Peters had a good tent, courtesy of Mr. Robinson, and he sat on a tiny stool that had probably started life next to a fireplace or a kitchen hearth. He was so much too big for the stool that it vanished under him. Next to him was
a small straw pallet in a forage bag. His backpack was open at the far end of the pallet.

“Ah, Caesar. I would like to offer you a place to sit, but…”

“Sergeant Peters, I have to report that I struck two of my men in suppressing a mutiny.”

Peters looked up his long nose at Caesar thoughtfully, and fumbled in his waistcoat pocket for his eyeglasses.

“The ground is hard even with the straw, and the nights are cold. The rest of you can curl around each other for warmth, but I have the solitary splendor and the lack of warmth it brings, and I’m stiff in the morning.”

His fingers couldn’t work the catch on the eyeglass case, and he had to concentrate for a moment and press it repeatedly till he opened it. Then he brought the glasses out slowly, as if treasuring them, and slowly unfolded the lappets before he pulled them over his ears and tied the ribbon. They transformed his face from that of a tired man to that of a scholar.

“Tell me about this mutiny, Caesar.”

“Willy, Romeo an’ Paget…”

“Willy, Romeo
and
Paget.”

“Willy, Romeo and Paget refused to take up their muskets for drill.”

“Perfectly understandable.”

Caesar, bent over in the entrance to the tent and looking down at his sergeant, almost vibrated with shock.

“Sergeant?”

“I’m sure it has come to your attention that we are being used as a labor force and not as soldiers?”

“Yes, Sergeant.”

“So the mutiny is quite understandable.”

Caesar shook his head, almost imperceptibly.

“Caesar, when men are treated badly, they behave badly. Willy and Paget have always been slaves, correct?”

“Yes, Sergeant.”

“As such, they know only one code: when mistreated, slow down. You are lucky they didn’t spoil their muskets. Breaking tools is an honored practice, as I’m sure you know.”

“I’ve done it myself, Sergeant.”

“Good. Now you see their point of view. I’m glad I’ve shocked you, Caesar; you need to understand how other men think and feel if you plan to lead them. You expect too much from men; you expect them all to behave as you do. How did you handle them?”

“I beat them.”

Peters looked at him, his head tilted a little, and he reminded Caesar for a moment of Colonel Washington speaking to a particularly intelligent puppy. He had tilted his head in just such a way.

“And did they drill?”

“They did.”

“It sorrows me to say it, but that is definitely one way of dealing with a mutiny.
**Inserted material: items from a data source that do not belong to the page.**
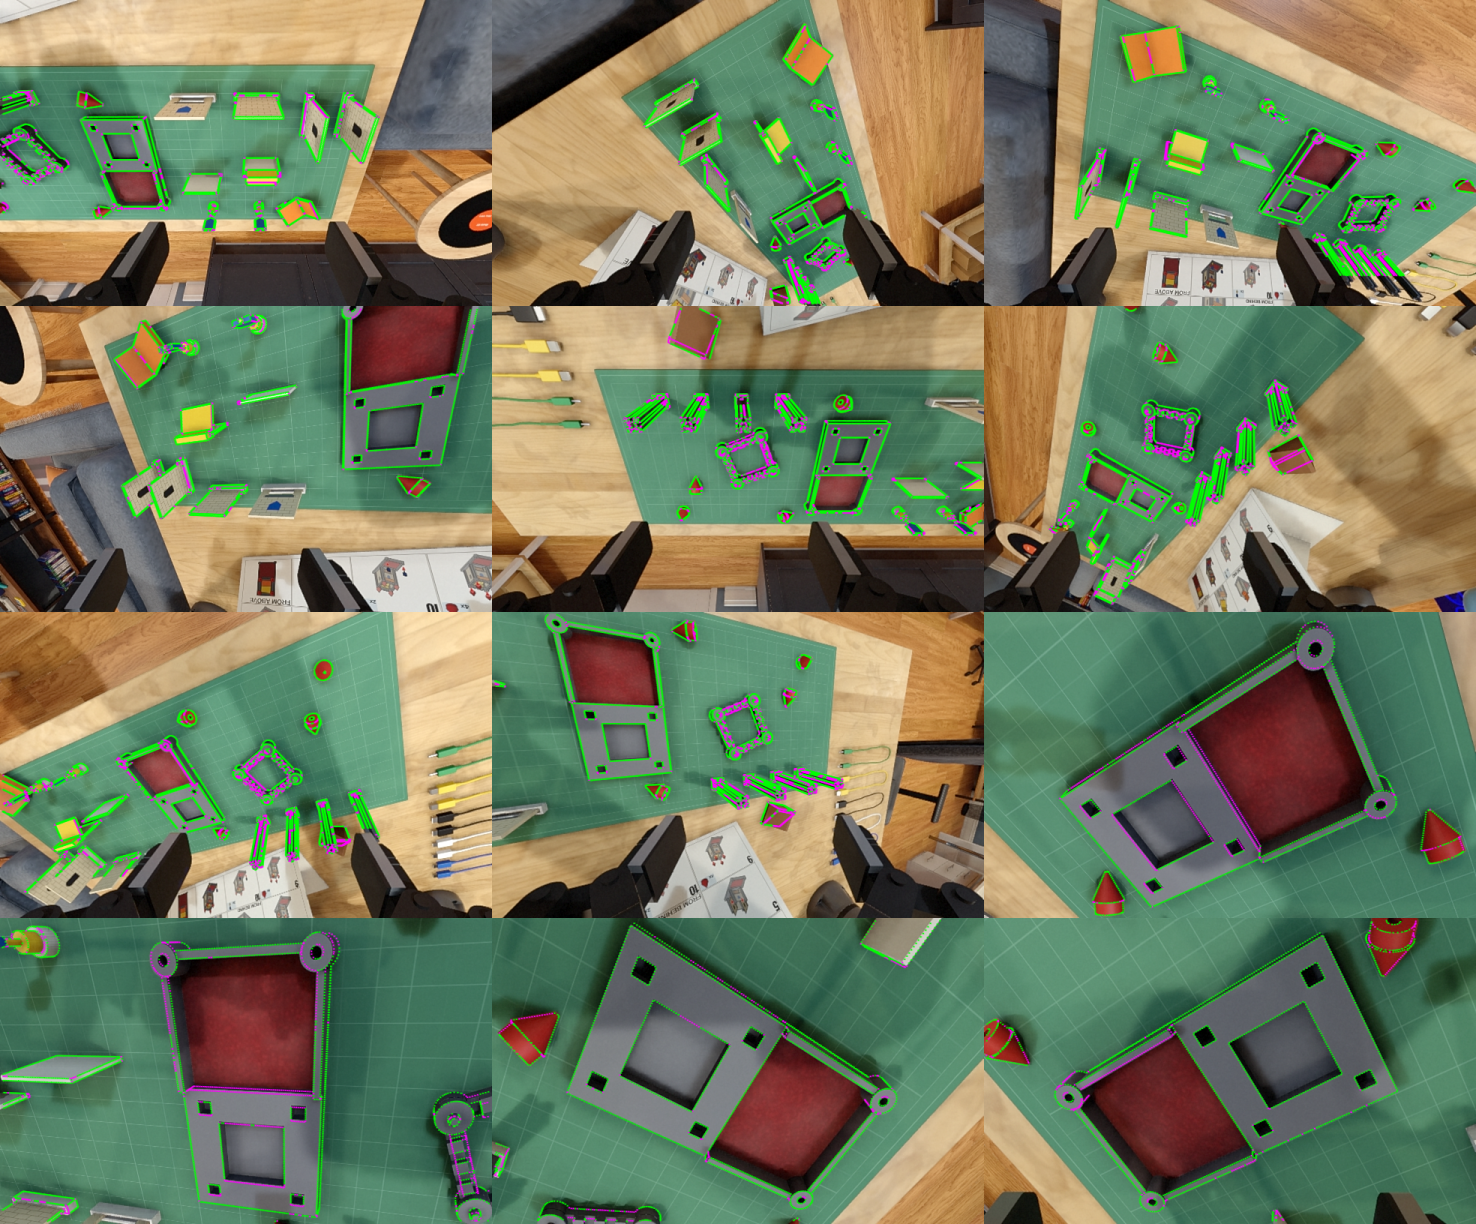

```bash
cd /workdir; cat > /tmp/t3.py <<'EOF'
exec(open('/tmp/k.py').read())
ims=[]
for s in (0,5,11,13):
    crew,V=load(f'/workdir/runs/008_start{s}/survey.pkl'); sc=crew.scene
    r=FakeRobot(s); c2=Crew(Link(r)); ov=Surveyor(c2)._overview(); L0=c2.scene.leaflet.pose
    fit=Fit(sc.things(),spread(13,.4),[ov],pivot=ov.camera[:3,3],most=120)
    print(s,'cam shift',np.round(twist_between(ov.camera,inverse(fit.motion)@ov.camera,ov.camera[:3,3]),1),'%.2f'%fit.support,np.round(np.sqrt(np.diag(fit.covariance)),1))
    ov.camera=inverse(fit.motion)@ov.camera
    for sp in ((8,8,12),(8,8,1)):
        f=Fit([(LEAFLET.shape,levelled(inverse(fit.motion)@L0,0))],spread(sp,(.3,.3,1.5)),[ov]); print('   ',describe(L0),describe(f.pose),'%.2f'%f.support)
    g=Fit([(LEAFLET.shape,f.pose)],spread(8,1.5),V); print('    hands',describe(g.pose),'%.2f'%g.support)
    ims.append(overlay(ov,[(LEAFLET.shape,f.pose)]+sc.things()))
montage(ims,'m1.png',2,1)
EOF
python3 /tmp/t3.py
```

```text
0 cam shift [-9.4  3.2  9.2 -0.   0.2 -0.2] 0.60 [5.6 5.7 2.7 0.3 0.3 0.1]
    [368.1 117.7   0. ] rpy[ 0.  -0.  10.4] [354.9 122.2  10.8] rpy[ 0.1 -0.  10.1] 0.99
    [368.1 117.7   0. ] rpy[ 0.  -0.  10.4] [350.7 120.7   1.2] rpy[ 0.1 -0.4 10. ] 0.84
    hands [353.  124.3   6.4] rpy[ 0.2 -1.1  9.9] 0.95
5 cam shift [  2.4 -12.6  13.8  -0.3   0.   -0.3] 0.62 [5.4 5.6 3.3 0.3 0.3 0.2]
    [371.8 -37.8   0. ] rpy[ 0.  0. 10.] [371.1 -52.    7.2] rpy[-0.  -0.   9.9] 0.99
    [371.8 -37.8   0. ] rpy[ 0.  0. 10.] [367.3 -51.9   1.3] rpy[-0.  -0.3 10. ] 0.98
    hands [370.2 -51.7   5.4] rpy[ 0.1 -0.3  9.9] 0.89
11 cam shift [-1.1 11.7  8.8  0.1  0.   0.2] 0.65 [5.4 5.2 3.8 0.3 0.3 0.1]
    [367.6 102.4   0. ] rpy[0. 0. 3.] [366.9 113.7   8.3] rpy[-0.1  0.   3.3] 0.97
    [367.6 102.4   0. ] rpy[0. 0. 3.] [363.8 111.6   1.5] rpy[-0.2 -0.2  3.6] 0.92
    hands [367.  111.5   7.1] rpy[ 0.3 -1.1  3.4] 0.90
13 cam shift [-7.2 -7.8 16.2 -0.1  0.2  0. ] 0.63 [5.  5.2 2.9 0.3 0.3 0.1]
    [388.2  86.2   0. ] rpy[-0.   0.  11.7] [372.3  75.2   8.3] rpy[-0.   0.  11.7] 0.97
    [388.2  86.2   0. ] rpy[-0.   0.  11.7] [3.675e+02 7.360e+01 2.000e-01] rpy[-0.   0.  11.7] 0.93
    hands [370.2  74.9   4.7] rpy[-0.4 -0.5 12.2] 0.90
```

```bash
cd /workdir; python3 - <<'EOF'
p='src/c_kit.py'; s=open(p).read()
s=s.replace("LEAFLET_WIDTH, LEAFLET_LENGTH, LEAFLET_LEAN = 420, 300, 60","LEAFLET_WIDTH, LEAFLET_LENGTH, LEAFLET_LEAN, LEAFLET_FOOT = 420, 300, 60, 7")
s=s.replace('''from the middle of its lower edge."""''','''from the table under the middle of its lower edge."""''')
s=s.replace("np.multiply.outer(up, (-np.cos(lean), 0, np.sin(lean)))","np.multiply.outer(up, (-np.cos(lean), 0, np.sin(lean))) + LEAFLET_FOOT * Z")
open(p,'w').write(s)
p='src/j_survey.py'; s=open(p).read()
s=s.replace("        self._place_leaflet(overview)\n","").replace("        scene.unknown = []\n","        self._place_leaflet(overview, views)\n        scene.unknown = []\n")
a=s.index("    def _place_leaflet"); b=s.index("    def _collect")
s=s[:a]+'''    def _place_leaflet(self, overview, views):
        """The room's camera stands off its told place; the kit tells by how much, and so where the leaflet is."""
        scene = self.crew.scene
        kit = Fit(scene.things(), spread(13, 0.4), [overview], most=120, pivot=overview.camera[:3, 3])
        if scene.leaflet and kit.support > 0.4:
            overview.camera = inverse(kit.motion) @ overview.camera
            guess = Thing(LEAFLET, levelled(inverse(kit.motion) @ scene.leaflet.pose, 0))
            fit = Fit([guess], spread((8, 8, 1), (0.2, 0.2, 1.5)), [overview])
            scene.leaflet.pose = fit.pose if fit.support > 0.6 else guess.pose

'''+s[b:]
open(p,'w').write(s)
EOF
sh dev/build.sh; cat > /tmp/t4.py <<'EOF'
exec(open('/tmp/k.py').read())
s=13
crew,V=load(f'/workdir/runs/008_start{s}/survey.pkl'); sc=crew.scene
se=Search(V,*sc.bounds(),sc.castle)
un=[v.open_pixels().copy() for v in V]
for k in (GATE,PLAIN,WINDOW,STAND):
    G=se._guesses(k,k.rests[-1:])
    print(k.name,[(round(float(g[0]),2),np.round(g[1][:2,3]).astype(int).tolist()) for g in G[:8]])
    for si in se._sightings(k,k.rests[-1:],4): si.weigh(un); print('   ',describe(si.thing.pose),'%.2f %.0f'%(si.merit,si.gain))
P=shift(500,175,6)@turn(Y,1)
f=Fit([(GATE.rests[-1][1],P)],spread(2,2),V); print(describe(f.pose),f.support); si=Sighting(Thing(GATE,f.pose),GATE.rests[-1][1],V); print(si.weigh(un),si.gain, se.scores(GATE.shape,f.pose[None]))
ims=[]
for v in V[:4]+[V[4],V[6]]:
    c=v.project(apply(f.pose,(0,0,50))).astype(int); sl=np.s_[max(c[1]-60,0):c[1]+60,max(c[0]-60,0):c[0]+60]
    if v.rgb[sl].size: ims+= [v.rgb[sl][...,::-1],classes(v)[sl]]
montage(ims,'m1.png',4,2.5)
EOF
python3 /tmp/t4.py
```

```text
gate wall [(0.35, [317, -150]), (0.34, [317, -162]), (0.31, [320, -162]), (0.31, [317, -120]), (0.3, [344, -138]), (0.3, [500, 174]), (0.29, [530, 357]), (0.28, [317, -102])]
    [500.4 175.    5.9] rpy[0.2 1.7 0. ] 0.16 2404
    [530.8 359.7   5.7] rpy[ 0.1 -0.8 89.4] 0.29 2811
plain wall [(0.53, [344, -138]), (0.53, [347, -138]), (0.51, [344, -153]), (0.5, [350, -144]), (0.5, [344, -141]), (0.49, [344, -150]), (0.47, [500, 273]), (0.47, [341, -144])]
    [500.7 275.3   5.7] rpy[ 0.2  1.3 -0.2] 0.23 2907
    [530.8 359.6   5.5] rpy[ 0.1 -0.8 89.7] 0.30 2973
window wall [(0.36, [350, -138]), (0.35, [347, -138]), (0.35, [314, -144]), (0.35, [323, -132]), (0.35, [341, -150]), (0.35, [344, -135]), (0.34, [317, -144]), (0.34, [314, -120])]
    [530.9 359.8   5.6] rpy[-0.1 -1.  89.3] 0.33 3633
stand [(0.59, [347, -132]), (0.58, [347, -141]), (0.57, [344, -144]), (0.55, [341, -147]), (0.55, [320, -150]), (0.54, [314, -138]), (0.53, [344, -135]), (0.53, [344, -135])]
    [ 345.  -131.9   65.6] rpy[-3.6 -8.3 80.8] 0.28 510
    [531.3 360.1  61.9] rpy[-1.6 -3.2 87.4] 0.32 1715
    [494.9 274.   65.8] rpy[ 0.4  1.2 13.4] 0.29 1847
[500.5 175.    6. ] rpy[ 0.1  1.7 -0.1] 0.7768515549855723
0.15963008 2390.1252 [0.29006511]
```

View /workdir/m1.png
The best way, I think.”

“Thank you, Sergeant.”

“No, Caesar, you mistake me. It is the best way of dealing with a mutiny once it has become open. But I want you to consider how it became open, and how that might have been avoided. I have feared this for some days. I believe I mentioned it to you. In future I hope you will keep such instances from eventuating by giving the handling of the men your very best attention.”

“Yes, Sergeant.”

“Do you have your roll? Give it here. That is still the most oddly formed ‘R’ in Christendom, Caesar. Look at the letters I wrote out for you. Tonny deserves a surname; only slaves have just one. See to it.”

“Yes, Sergeant.”

“Same for Long Tom.”

“Yes, Sergeant.”

“Lessons tonight, after dinner is cooked. And our women
are being landed tomorrow. Take your squad of inspection down to the beach and see to it that we get the same women we had before. No harlots, if you please.”

Something in his tone gave Caesar the hope that he would be forgiven. The shock of censure had not been so deep. He recognized, even as Peters was speaking, the essential truth of his words, and realized that he had felt guilty about the incident and his use of force even as it happened. Yet he did resent that it had happened at all, and he was torn by conflicting feelings of anger and guilt. If Captain Honey were a decent man to the black soldiers, none of this need have happened.